When Fangyi Liu first encountered this strange space underneath the escalator at the National Taiwan Museum of Fine Arts, he became interested in those excess public areas that are necessary for a building’s construction but not for its function. Usually, these are cordoned off or forgotten about—in the case of this nook in the museum, it was converted into ad hoc storage. Liu wanted to make the space feel grand, as its pillars reminded him of Istanbul’s Basilica Cistern. To do this, he recorded the construction of the Taiwan Art Biennial in which his work would be installed. The huge, reverberant echoes of the larger museum space, replayed in this negligible part of the building, transform it into a “time machine” wherein attendees are privy to the building of the exhibition itself. Thus, Liu plays with space and time, creating a spectacle out of the restricted corners and unseen labors that most museum-goers never witness.

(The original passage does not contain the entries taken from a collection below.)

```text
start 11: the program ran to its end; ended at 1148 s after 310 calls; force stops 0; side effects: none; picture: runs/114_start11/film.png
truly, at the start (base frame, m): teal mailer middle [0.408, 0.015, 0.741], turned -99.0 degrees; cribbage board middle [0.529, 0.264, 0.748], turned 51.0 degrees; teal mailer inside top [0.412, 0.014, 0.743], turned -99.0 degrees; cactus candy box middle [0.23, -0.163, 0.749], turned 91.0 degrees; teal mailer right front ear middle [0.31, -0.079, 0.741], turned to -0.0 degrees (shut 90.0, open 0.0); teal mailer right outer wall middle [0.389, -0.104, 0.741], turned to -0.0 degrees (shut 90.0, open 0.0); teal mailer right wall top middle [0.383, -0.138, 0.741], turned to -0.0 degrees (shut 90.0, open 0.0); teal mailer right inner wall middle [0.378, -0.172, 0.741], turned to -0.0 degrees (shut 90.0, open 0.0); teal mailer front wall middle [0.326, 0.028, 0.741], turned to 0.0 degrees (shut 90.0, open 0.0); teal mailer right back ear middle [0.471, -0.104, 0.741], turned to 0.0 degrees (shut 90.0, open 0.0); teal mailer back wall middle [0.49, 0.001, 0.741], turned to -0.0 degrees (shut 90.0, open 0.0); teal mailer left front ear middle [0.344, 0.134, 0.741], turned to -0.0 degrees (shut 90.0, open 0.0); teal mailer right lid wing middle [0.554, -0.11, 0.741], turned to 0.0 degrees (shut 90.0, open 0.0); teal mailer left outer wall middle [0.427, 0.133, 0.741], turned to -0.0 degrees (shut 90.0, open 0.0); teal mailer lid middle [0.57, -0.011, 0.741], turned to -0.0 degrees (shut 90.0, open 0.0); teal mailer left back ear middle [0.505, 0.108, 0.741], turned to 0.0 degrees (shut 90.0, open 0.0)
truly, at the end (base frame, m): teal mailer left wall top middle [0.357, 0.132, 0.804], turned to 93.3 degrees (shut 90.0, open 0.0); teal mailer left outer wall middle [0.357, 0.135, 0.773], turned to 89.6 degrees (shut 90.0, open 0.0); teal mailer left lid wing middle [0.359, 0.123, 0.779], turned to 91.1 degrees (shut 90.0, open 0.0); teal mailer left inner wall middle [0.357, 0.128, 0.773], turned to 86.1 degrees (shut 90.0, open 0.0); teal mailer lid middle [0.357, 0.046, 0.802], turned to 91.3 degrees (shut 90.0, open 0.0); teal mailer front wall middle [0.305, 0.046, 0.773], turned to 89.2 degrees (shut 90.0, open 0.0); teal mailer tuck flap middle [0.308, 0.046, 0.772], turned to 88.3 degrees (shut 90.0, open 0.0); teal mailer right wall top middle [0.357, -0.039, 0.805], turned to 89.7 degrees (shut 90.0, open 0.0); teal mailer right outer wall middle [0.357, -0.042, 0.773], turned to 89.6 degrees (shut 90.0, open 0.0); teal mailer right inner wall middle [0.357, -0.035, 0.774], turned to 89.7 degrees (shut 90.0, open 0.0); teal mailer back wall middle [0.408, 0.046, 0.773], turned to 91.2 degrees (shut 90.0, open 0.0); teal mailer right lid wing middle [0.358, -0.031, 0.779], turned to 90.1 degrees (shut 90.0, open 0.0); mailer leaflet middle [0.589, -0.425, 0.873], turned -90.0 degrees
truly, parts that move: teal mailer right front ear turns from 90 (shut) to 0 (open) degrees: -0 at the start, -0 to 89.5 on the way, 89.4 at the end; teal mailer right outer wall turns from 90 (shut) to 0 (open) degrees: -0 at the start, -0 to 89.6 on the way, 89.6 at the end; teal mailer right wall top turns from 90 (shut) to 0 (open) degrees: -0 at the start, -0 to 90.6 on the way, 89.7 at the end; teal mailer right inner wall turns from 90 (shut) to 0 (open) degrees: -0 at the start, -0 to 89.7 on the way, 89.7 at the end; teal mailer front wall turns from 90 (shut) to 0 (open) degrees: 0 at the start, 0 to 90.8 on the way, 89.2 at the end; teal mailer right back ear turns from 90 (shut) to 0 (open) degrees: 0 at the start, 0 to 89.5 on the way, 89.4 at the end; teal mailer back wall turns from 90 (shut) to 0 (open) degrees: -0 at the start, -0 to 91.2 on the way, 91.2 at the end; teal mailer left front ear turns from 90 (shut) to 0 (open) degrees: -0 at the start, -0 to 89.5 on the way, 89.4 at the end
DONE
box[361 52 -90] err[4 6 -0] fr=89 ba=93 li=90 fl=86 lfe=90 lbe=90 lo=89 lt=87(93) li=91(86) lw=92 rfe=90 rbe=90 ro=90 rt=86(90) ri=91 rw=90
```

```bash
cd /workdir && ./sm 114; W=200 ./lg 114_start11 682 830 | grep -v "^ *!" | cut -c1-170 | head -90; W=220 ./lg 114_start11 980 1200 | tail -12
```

Laura Cannell & Various Cats
Amplify the Purrrsitive

Merch for this release:
Compact Disc (CD)

Laura Cannell is an improvising violinist who tends to collaborate with experimental musicians like Charles Hayward and Angharad, and Rhodri Davies. For Amplify the Purrrsitive, she’s assembled her most radical ensemble to date: a bunch of cats. Recorded for an installation at the Ravening Sculpture Trail in Norfolk, England, the album is a 30-minute loop created with layers and layers of purring. Listen for long enough, and you may begin to forget the feline source of this rumbling drone and imagine any number of alternate scenarios, from a broken needle on a record to tires on an infinite gravel road. If the sound of a satisfied cat relaxes you, thank Cannell for this instantly accessible dose of ASMR—and thank her contributors Bobo, Kitty Yolo, Hansel, Gretel, and Sukey.